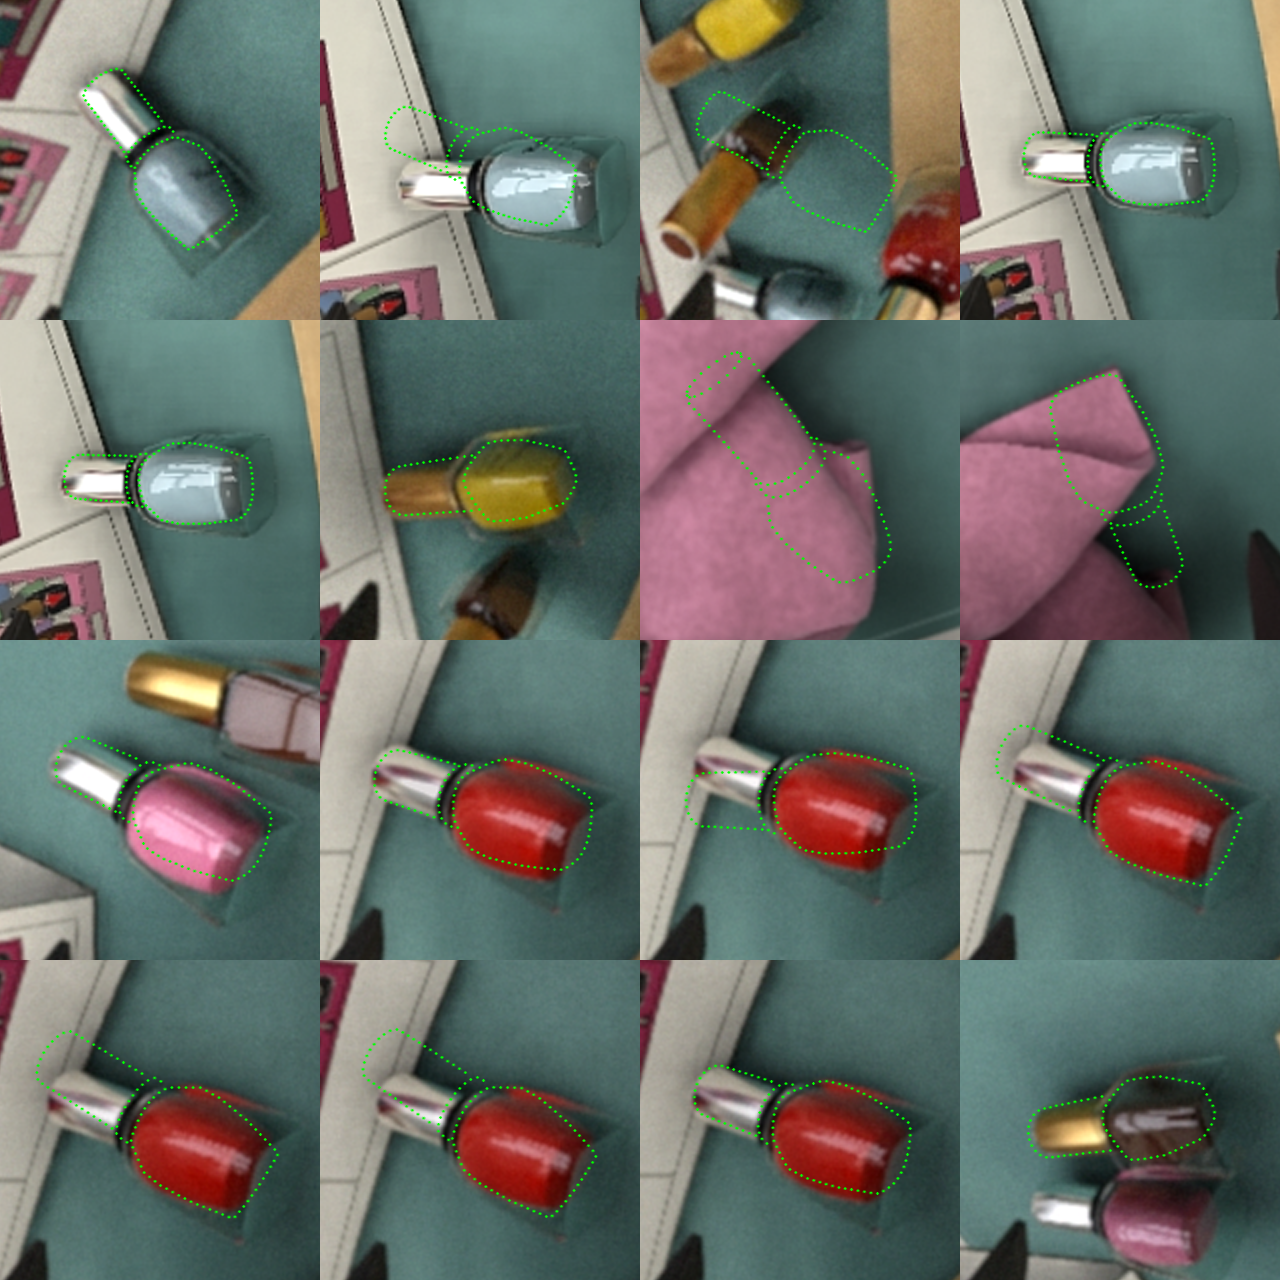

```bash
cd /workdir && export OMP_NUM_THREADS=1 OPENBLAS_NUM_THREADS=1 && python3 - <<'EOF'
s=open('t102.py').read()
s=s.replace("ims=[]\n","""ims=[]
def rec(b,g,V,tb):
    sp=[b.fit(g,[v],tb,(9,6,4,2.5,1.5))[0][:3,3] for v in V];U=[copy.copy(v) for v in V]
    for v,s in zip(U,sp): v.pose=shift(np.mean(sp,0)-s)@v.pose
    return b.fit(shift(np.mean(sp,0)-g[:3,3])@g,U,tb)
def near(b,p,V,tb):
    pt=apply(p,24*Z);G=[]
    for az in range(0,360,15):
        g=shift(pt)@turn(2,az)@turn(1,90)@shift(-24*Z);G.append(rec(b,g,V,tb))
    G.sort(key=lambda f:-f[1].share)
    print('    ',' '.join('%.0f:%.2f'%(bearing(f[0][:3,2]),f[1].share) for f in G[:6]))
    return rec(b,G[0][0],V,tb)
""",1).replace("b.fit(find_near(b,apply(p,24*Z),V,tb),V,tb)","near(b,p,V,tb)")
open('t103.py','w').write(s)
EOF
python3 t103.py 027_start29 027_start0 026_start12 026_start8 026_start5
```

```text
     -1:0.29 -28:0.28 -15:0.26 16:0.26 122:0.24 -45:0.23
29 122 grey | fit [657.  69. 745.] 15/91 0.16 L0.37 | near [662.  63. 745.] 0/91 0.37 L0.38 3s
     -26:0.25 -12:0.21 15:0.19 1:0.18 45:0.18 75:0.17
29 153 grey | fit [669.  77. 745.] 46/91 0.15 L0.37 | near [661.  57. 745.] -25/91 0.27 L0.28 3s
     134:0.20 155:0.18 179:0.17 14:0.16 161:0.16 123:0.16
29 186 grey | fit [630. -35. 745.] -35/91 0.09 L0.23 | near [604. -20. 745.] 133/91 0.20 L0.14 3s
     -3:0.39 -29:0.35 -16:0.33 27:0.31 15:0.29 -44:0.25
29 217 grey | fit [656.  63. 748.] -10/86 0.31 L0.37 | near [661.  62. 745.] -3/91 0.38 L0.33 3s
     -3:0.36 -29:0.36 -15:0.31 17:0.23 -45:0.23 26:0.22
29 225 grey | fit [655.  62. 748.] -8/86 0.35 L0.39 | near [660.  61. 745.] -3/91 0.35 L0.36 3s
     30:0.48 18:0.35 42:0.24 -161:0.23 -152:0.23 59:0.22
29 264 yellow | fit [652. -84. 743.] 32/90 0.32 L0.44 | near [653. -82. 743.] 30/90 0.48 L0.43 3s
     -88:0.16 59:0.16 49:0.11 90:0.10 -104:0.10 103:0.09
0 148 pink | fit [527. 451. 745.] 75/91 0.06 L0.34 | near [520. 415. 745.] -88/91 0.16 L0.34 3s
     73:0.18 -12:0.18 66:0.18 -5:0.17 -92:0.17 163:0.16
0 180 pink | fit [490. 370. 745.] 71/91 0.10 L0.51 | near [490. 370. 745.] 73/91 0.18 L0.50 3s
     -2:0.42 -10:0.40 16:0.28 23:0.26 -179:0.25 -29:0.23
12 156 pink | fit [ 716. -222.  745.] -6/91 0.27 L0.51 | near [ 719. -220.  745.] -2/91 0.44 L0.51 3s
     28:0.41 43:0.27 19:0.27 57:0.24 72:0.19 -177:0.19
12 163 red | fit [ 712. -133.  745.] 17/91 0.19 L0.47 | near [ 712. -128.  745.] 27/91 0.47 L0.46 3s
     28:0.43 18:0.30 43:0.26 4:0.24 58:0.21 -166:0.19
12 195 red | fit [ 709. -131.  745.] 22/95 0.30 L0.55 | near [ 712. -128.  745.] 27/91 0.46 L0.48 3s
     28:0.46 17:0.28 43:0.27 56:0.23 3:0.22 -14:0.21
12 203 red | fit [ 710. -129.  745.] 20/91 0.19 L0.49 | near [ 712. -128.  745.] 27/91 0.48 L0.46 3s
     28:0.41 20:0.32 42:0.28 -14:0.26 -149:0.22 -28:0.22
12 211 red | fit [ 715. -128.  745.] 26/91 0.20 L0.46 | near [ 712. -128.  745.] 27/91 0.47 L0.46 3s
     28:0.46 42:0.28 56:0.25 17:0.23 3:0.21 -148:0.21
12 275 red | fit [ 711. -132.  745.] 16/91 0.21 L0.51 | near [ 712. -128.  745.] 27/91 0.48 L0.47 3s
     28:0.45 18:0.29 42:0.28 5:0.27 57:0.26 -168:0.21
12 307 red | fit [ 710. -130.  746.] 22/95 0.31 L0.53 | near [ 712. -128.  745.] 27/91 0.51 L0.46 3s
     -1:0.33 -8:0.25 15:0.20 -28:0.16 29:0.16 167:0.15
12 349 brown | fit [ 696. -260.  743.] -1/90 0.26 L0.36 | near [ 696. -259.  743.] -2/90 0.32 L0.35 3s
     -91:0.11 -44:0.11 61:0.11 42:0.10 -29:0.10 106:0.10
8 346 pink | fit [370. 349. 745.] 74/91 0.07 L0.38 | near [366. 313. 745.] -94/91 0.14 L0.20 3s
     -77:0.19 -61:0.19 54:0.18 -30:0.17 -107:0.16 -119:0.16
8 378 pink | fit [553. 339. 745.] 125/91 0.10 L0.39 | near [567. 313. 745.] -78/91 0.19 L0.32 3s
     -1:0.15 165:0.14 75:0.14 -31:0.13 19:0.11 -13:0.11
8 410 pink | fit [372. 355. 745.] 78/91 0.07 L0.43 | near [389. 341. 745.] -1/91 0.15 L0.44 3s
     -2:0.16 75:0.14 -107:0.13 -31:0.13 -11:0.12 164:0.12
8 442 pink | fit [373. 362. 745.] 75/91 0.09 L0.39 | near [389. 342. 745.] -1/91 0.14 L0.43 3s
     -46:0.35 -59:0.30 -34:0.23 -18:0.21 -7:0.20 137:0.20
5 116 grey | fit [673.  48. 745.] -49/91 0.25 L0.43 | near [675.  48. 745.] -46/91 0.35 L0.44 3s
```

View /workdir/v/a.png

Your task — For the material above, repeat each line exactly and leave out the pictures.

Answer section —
```bash
cd /workdir && export OMP_NUM_THREADS=1 OPENBLAS_NUM_THREADS=1 && python3 - <<'EOF'
s=open('t102.py').read()
s=s.replace("ims=[]\n","""ims=[]
def rec(b,g,V,tb):
    sp=[b.fit(g,[v],tb,(9,6,4,2.5,1.5))[0][:3,3] for v in V];U=[copy.copy(v) for v in V]
    for v,s in zip(U,sp): v.pose=shift(np.mean(sp,0)-s)@v.pose
    return b.fit(shift(np.mean(sp,0)-g[:3,3])@g,U,tb)
def near(b,p,V,tb):
    pt=apply(p,24*Z);G=[]
    for az in range(0,360,15):
        g=shift(pt)@turn(2,az)@turn(1,90)@shift(-24*Z);G.append(rec(b,g,V,tb))
    G.sort(key=lambda f:-f[1].share)
    print('    ',' '.join('%.0f:%.2f'%(bearing(f[0][:3,2]),f[1].share) for f in G[:6]))
    return rec(b,G[0][0],V,tb)
""",1).replace("b.fit(find_near(b,apply(p,24*Z),V,tb),V,tb)","near(b,p,V,tb)")
open('t103.py','w').write(s)
EOF
python3 t103.py 027_start29 027_start0 026_start12 026_start8 026_start5
```

```text
     -1:0.29 -28:0.28 -15:0.26 16:0.26 122:0.24 -45:0.23
29 122 grey | fit [657.  69. 745.] 15/91 0.16 L0.37 | near [662.  63. 745.] 0/91 0.37 L0.38 3s
     -26:0.25 -12:0.21 15:0.19 1:0.18 45:0.18 75:0.17
29 153 grey | fit [669.  77. 745.] 46/91 0.15 L0.37 | near [661.  57. 745.] -25/91 0.27 L0.28 3s
     134:0.20 155:0.18 179:0.17 14:0.16 161:0.16 123:0.16
29 186 grey | fit [630. -35. 745.] -35/91 0.09 L0.23 | near [604. -20. 745.] 133/91 0.20 L0.14 3s
     -3:0.39 -29:0.35 -16:0.33 27:0.31 15:0.29 -44:0.25
29 217 grey | fit [656.  63. 748.] -10/86 0.31 L0.37 | near [661.  62. 745.] -3/91 0.38 L0.33 3s
     -3:0.36 -29:0.36 -15:0.31 17:0.23 -45:0.23 26:0.22
29 225 grey | fit [655.  62. 748.] -8/86 0.35 L0.39 | near [660.  61. 745.] -3/91 0.35 L0.36 3s
     30:0.48 18:0.35 42:0.24 -161:0.23 -152:0.23 59:0.22
29 264 yellow | fit [652. -84. 743.] 32/90 0.32 L0.44 | near [653. -82. 743.] 30/90 0.48 L0.43 3s
     -88:0.16 59:0.16 49:0.11 90:0.10 -104:0.10 103:0.09
0 148 pink | fit [527. 451. 745.] 75/91 0.06 L0.34 | near [520. 415. 745.] -88/91 0.16 L0.34 3s
     73:0.18 -12:0.18 66:0.18 -5:0.17 -92:0.17 163:0.16
0 180 pink | fit [490. 370. 745.] 71/91 0.10 L0.51 | near [490. 370. 745.] 73/91 0.18 L0.50 3s
     -2:0.42 -10:0.40 16:0.28 23:0.26 -179:0.25 -29:0.23
12 156 pink | fit [ 716. -222.  745.] -6/91 0.27 L0.51 | near [ 719. -220.  745.] -2/91 0.44 L0.51 3s
     28:0.41 43:0.27 19:0.27 57:0.24 72:0.19 -177:0.19
12 163 red | fit [ 712. -133.  745.] 17/91 0.19 L0.47 | near [ 712. -128.  745.] 27/91 0.47 L0.46 3s
     28:0.43 18:0.30 43:0.26 4:0.24 58:0.21 -166:0.19
12 195 red | fit [ 709. -131.  745.] 22/95 0.30 L0.55 | near [ 712. -128.  745.] 27/91 0.46 L0.48 3s
     28:0.46 17:0.28 43:0.27 56:0.23 3:0.22 -14:0.21
12 203 red | fit [ 710. -129.  745.] 20/91 0.19 L0.49 | near [ 712. -128.  745.] 27/91 0.48 L0.46 3s
     28:0.41 20:0.32 42:0.28 -14:0.26 -149:0.22 -28:0.22
12 211 red | fit [ 715. -128.  745.] 26/91 0.20 L0.46 | near [ 712. -128.  745.] 27/91 0.47 L0.46 3s
     28:0.46 42:0.28 56:0.25 17:0.23 3:0.21 -148:0.21
12 275 red | fit [ 711. -132.  745.] 16/91 0.21 L0.51 | near [ 712. -128.  745.] 27/91 0.48 L0.47 3s
     28:0.45 18:0.29 42:0.28 5:0.27 57:0.26 -168:0.21
12 307 red | fit [ 710. -130.  746.] 22/95 0.31 L0.53 | near [ 712. -128.  745.] 27/91 0.51 L0.46 3s
     -1:0.33 -8:0.25 15:0.20 -28:0.16 29:0.16 167:0.15
12 349 brown | fit [ 696. -260.  743.] -1/90 0.26 L0.36 | near [ 696. -259.  743.] -2/90 0.32 L0.35 3s
     -91:0.11 -44:0.11 61:0.11 42:0.10 -29:0.10 106:0.10
8 346 pink | fit [370. 349. 745.] 74/91 0.07 L0.38 | near [366. 313. 745.] -94/91 0.14 L0.20 3s
     -77:0.19 -61:0.19 54:0.18 -30:0.17 -107:0.16 -119:0.16
8 378 pink | fit [553. 339. 745.] 125/91 0.10 L0.39 | near [567. 313. 745.] -78/91 0.19 L0.32 3s
     -1:0.15 165:0.14 75:0.14 -31:0.13 19:0.11 -13:0.11
8 410 pink | fit [372. 355. 745.] 78/91 0.07 L0.43 | near [389. 341. 745.] -1/91 0.15 L0.44 3s
     -2:0.16 75:0.14 -107:0.13 -31:0.13 -11:0.12 164:0.12
8 442 pink | fit [373. 362. 745.] 75/91 0.09 L0.39 | near [389. 342. 745.] -1/91 0.14 L0.43 3s
     -46:0.35 -59:0.30 -34:0.23 -18:0.21 -7:0.20 137:0.20
5 116 grey | fit [673.  48. 745.] -49/91 0.25 L0.43 | near [675.  48. 745.] -46/91 0.35 L0.44 3s
```

View /workdir/v/a.png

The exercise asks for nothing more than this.